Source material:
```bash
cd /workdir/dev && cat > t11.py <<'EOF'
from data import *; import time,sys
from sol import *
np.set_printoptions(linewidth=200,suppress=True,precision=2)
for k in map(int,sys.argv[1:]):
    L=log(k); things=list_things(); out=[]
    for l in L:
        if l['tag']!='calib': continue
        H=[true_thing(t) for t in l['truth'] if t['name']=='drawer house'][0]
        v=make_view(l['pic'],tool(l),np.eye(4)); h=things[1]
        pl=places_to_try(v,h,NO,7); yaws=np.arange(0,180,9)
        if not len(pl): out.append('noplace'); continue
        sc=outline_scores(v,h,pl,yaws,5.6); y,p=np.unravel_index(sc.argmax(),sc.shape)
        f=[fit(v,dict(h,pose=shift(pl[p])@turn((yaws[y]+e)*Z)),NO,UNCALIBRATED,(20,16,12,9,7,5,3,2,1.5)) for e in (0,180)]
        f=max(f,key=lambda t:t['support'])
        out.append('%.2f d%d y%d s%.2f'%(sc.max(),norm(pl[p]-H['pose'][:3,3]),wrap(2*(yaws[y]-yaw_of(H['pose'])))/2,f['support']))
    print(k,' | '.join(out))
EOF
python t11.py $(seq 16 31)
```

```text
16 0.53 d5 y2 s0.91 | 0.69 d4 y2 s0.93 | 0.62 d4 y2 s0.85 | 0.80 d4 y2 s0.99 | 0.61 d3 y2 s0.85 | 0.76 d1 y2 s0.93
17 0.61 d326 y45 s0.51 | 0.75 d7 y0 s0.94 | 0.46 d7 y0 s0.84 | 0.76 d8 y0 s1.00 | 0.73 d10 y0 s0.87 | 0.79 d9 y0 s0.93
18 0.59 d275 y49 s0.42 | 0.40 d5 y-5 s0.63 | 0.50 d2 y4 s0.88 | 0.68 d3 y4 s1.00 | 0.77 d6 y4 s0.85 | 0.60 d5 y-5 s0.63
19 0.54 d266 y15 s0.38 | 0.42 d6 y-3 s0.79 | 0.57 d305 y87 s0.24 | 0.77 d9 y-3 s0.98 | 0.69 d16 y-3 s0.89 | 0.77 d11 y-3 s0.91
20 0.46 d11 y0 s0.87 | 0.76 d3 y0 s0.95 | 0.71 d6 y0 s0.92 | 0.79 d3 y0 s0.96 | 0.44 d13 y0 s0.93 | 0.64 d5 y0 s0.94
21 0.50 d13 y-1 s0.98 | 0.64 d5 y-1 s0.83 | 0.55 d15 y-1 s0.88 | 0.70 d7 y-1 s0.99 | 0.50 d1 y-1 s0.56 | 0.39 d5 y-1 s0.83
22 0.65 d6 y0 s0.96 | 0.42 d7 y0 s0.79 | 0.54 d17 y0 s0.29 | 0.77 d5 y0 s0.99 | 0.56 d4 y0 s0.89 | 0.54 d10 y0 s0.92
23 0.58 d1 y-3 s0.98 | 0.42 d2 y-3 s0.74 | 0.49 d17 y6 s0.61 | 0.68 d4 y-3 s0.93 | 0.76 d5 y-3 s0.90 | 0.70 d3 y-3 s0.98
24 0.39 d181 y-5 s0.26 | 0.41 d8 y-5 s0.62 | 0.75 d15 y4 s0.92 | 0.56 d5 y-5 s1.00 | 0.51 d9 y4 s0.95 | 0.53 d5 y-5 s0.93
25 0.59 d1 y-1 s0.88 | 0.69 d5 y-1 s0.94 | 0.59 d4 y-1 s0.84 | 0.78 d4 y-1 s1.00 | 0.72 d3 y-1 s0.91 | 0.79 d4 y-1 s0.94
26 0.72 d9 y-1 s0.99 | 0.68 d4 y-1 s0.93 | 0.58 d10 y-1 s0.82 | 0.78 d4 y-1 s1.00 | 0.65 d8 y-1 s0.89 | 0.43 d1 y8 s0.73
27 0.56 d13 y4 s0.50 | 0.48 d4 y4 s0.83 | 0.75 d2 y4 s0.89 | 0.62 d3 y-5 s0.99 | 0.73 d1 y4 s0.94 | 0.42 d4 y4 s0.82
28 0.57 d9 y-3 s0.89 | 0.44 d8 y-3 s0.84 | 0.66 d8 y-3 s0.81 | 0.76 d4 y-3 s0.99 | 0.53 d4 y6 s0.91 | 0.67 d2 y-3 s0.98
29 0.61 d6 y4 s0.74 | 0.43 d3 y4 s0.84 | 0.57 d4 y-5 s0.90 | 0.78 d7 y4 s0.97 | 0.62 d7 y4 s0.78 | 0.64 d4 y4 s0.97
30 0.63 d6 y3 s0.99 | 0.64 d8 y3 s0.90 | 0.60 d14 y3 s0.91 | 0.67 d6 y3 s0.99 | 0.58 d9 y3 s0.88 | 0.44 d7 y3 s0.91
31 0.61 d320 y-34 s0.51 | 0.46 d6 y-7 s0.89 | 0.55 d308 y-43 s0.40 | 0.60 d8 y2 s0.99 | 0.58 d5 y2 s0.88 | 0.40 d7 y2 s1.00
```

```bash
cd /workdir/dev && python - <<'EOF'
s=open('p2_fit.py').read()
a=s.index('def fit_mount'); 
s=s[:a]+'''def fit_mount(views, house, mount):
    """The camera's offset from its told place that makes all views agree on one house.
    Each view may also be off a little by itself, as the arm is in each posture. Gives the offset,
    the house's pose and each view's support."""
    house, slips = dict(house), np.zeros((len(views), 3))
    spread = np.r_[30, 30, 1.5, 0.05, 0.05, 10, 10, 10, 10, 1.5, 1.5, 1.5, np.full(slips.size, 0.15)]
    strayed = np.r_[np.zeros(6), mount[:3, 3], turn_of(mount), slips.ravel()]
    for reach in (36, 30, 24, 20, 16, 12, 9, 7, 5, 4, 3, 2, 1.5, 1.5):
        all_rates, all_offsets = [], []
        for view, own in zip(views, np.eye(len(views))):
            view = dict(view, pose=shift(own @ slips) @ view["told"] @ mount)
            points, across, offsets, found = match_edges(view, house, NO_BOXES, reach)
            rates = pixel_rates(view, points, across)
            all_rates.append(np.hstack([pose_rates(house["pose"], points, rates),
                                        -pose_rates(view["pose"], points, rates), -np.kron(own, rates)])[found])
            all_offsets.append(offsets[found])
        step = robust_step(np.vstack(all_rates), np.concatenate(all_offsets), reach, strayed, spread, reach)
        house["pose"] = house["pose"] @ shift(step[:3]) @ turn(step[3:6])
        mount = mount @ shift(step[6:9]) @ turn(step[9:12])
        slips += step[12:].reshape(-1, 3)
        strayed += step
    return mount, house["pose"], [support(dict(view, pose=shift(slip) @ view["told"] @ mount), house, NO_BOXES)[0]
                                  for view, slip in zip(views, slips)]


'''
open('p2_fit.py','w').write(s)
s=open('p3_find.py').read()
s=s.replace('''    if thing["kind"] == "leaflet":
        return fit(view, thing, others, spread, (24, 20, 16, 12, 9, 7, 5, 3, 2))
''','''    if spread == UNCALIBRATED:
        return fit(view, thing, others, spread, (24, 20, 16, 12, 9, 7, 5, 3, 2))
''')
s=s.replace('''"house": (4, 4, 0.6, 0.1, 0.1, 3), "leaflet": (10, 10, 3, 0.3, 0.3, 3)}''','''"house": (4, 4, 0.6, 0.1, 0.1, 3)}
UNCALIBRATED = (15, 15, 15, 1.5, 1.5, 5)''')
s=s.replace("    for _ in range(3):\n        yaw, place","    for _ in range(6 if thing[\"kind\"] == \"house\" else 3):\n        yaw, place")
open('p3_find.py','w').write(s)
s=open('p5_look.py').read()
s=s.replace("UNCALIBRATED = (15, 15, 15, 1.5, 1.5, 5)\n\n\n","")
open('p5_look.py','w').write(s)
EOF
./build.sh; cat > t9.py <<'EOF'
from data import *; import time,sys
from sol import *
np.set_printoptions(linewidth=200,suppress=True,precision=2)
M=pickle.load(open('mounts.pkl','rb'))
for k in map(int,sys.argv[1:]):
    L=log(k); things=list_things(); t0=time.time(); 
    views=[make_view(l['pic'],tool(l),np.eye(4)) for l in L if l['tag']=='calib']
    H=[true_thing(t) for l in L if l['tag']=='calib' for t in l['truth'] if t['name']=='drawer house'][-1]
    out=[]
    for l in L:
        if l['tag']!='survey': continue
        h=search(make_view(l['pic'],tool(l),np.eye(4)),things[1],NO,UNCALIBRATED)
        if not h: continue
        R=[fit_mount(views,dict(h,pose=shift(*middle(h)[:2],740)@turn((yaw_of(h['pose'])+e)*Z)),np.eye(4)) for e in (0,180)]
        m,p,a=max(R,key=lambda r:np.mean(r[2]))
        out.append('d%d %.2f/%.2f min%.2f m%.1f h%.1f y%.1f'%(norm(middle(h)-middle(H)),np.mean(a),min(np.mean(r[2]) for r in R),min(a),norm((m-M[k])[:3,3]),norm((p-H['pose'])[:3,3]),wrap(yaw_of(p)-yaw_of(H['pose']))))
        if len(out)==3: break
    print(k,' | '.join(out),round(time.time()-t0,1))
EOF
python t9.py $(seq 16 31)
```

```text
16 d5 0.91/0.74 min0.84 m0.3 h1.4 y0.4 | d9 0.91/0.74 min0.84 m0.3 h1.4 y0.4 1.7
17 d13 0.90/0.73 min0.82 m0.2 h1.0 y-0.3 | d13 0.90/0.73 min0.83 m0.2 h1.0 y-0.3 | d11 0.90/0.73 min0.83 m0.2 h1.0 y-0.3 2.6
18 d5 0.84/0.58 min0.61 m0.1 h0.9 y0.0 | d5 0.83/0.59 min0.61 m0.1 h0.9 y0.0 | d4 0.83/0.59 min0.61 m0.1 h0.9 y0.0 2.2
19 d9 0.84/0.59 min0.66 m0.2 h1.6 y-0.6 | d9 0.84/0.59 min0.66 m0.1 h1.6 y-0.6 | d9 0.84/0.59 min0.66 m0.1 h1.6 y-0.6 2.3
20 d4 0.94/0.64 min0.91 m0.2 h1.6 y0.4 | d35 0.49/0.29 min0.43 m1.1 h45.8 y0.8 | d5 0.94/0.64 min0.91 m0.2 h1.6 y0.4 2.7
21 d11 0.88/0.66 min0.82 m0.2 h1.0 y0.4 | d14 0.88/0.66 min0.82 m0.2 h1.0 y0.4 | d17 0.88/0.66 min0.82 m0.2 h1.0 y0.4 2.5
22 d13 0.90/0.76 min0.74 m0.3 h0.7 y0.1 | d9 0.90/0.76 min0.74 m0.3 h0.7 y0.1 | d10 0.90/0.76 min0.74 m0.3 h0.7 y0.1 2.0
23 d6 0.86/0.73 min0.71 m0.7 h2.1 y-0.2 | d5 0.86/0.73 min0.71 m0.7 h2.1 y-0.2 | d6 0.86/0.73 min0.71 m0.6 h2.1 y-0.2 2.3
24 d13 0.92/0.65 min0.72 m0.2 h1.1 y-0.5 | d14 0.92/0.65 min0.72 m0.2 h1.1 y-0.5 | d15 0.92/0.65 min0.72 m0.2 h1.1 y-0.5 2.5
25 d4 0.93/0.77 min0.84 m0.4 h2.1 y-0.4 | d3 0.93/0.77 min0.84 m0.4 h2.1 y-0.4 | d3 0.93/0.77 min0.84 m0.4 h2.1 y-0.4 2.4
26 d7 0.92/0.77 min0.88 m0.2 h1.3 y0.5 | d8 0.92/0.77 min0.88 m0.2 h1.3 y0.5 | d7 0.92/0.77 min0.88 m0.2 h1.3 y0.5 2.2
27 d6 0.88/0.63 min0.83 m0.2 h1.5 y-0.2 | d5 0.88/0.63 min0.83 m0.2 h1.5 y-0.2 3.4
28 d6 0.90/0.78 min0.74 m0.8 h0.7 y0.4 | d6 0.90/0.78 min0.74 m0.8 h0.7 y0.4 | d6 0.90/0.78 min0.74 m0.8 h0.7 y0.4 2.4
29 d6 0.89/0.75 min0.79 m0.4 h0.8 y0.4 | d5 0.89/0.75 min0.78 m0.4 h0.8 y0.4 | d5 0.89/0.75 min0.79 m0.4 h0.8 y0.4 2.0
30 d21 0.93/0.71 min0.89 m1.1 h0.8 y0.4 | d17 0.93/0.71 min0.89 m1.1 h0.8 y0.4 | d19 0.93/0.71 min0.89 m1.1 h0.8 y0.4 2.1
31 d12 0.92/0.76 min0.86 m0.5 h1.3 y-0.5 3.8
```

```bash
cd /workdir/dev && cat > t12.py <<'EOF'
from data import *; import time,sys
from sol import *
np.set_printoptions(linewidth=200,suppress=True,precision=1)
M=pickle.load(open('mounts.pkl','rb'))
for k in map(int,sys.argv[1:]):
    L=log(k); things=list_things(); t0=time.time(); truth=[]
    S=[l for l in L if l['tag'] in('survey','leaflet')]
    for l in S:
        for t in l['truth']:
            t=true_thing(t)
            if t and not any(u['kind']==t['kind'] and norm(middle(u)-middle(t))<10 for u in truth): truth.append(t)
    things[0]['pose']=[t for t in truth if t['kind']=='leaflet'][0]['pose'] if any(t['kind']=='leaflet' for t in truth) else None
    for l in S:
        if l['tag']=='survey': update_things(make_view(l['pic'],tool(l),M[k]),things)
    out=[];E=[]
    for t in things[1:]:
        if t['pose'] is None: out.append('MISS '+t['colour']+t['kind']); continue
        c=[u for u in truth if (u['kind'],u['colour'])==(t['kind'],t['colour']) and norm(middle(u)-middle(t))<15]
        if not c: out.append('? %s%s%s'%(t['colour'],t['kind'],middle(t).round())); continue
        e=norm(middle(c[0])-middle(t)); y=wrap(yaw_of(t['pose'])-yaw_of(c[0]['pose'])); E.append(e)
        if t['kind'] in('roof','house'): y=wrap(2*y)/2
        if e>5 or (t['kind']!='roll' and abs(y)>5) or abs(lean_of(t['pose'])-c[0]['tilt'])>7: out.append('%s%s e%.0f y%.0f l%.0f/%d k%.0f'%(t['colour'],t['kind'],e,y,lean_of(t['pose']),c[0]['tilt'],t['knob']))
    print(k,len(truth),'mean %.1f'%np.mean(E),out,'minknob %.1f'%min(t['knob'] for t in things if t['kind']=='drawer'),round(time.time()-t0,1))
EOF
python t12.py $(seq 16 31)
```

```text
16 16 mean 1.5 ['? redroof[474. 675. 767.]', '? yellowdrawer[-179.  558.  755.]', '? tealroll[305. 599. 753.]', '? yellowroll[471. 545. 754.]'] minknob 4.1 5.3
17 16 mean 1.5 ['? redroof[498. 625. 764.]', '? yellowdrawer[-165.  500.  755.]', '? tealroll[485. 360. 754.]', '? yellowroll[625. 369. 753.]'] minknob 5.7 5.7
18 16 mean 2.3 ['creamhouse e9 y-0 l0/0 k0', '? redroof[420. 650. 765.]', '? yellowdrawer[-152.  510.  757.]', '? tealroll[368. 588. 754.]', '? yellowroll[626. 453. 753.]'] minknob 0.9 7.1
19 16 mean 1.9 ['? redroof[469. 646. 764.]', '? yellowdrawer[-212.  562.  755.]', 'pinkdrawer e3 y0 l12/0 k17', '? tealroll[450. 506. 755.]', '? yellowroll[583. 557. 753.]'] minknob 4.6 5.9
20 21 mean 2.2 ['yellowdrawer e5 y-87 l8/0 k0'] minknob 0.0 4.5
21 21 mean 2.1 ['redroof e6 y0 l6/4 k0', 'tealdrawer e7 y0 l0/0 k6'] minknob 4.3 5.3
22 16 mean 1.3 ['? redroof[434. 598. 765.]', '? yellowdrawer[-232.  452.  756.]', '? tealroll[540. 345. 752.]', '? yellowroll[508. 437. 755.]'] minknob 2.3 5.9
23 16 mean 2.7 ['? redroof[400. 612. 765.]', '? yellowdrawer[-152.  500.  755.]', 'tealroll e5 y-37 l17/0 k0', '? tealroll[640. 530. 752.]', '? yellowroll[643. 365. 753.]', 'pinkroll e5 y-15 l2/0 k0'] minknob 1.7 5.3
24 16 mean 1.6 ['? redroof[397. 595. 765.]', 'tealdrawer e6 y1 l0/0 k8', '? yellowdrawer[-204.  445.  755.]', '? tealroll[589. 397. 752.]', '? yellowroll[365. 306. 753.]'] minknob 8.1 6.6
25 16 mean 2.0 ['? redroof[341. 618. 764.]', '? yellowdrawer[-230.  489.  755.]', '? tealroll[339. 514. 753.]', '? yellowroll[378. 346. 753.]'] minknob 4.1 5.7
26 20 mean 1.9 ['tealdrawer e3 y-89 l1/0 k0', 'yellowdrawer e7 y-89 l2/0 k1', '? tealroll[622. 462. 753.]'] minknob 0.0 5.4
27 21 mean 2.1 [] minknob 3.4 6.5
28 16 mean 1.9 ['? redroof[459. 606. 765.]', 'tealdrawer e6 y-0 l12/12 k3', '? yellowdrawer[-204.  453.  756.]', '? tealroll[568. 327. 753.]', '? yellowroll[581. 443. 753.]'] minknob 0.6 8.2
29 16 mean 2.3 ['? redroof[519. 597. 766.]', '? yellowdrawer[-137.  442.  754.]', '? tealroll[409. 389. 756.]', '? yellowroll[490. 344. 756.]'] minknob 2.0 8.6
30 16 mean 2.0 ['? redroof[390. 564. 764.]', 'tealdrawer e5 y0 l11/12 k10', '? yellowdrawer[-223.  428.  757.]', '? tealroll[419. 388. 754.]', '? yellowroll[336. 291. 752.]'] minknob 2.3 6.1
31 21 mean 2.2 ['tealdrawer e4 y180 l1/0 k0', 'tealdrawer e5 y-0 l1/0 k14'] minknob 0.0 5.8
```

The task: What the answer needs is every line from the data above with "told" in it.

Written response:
    """The camera's offset from its told place that makes all views agree on one house.
            view = dict(view, pose=shift(own @ slips) @ view["told"] @ mount)
    return mount, house["pose"], [support(dict(view, pose=shift(slip) @ view["told"] @ mount), house, NO_BOXES)[0]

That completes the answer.